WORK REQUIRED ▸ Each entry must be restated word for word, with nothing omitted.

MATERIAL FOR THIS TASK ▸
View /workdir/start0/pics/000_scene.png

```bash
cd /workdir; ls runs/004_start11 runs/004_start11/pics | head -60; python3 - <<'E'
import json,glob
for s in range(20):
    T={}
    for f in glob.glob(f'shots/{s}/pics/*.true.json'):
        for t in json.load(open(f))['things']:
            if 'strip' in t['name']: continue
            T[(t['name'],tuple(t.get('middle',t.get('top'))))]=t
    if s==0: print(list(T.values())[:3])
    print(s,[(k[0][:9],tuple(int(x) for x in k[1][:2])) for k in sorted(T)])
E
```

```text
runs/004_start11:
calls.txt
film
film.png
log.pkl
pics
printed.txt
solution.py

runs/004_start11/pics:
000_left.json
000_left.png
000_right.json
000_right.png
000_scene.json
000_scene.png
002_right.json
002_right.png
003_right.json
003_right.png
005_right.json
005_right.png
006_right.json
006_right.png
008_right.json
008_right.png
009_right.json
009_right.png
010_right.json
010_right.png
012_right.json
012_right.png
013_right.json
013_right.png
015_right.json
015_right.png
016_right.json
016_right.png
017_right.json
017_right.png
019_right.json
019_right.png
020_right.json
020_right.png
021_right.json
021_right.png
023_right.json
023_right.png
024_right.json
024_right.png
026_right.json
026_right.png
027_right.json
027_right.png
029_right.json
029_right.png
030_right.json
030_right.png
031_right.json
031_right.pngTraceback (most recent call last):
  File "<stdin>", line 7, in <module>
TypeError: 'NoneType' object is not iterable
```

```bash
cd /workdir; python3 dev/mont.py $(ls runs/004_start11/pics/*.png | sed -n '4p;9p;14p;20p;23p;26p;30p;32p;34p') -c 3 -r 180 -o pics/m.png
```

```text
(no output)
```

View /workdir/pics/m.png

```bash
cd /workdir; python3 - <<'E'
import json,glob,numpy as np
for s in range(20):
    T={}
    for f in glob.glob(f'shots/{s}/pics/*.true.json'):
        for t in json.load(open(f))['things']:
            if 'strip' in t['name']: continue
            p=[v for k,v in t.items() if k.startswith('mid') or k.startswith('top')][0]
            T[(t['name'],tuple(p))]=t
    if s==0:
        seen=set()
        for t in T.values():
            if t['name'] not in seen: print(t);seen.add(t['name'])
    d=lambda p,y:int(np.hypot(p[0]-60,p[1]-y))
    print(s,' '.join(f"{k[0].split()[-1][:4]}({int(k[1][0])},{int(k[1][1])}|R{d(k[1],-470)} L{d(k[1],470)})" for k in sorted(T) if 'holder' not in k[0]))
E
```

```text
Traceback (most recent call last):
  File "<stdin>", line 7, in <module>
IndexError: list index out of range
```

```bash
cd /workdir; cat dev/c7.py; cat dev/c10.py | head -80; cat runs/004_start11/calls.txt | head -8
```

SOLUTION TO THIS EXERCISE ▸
View /workdir/start0/pics/000_scene.png

```bash
cd /workdir; ls runs/004_start11 runs/004_start11/pics | head -60; python3 - <<'E'
import json,glob
for s in range(20):
    T={}
    for f in glob.glob(f'shots/{s}/pics/*.true.json'):
        for t in json.load(open(f))['things']:
            if 'strip' in t['name']: continue
            T[(t['name'],tuple(t.get('middle',t.get('top'))))]=t
    if s==0: print(list(T.values())[:3])
    print(s,[(k[0][:9],tuple(int(x) for x in k[1][:2])) for k in sorted(T)])
E
```

```text
runs/004_start11:
calls.txt
film
film.png
log.pkl
pics
printed.txt
solution.py

runs/004_start11/pics:
000_left.json
000_left.png
000_right.json
000_right.png
000_scene.json
000_scene.png
002_right.json
002_right.png
003_right.json
003_right.png
005_right.json
005_right.png
006_right.json
006_right.png
008_right.json
008_right.png
009_right.json
009_right.png
010_right.json
010_right.png
012_right.json
012_right.png
013_right.json
013_right.png
015_right.json
015_right.png
016_right.json
016_right.png
017_right.json
017_right.png
019_right.json
019_right.png
020_right.json
020_right.png
021_right.json
021_right.png
023_right.json
023_right.png
024_right.json
024_right.png
026_right.json
026_right.png
027_right.json
027_right.png
029_right.json
029_right.png
030_right.json
030_right.png
031_right.json
031_right.pngTraceback (most recent call last):
  File "<stdin>", line 7, in <module>
TypeError: 'NoneType' object is not iterable
```

```bash
cd /workdir; python3 dev/mont.py $(ls runs/004_start11/pics/*.png | sed -n '4p;9p;14p;20p;23p;26p;30p;32p;34p') -c 3 -r 180 -o pics/m.png
```

```text
(no output)
```

View /workdir/pics/m.png

```bash
cd /workdir; python3 - <<'E'
import json,glob,numpy as np
for s in range(20):
    T={}
    for f in glob.glob(f'shots/{s}/pics/*.true.json'):
        for t in json.load(open(f))['things']:
            if 'strip' in t['name']: continue
            p=[v for k,v in t.items() if k.startswith('mid') or k.startswith('top')][0]
            T[(t['name'],tuple(p))]=t
    if s==0:
        seen=set()
        for t in T.values():
            if t['name'] not in seen: print(t);seen.add(t['name'])
    d=lambda p,y:int(np.hypot(p[0]-60,p[1]-y))
    print(s,' '.join(f"{k[0].split()[-1][:4]}({int(k[1][0])},{int(k[1][1])}|R{d(k[1],-470)} L{d(k[1],470)})" for k in sorted(T) if 'holder' not in k[0]))
E
```

```text
Traceback (most recent call last):
  File "<stdin>", line 7, in <module>
IndexError: list index out of range
```

```bash
cd /workdir; cat dev/c7.py; cat dev/c10.py | head -80; cat runs/004_start11/calls.txt | head -8
```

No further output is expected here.